Having regard to Regulation (EU) 2016/1036 of the European Parliament and of the Council of 8 June 2016 on protection against dumped imports from countries not members of the European Union (1) (‘the basic Regulation’) and in particular Article 13 thereof,

Whereas:

(1) In December 2008, the Council of the European Union imposed a definitive anti-dumping duty on imports of monosodium glutamate (‘MSG’) originating in the People’s Republic of China (‘the PRC’ or ‘China’) by Council Regulation (EC) No 1187/2008 (2).

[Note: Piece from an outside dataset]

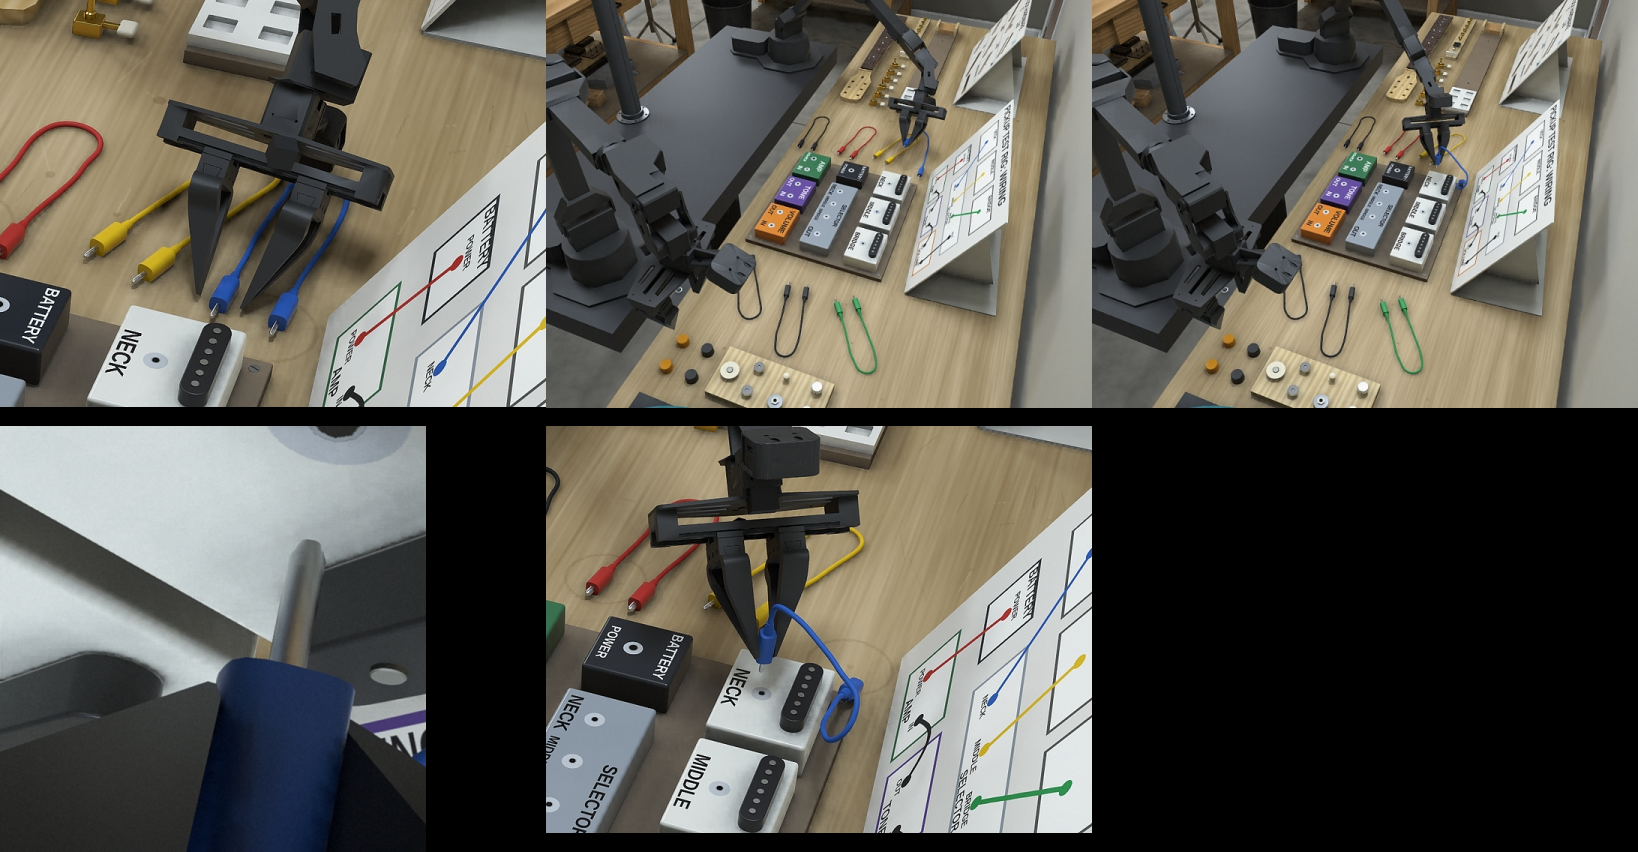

The anti-dumping duties in force range between 36,5 % and 39,7 % for imports originating in the PRC. The investigation that led to these duties was initiated in September 2007 (‘the original investigation’) (3).

(2) In January 2015, following an expiry review in accordance with Article 11(2) of the basic Regulation, the European Commission (‘the Commission’) extended the existing measures by Commission Implementing Regulation (EU) 2015/83 (4).

(3) In October 2020, following an anti-circumvention investigation, the existing measures were extended to imports into the Union of monosodium glutamate in mixture or in solution, containing by dry weight 50 % or more of monosodium glutamate, originating in the PRC, by Commission Implementing Regulation (EU) 2020/1427 (5).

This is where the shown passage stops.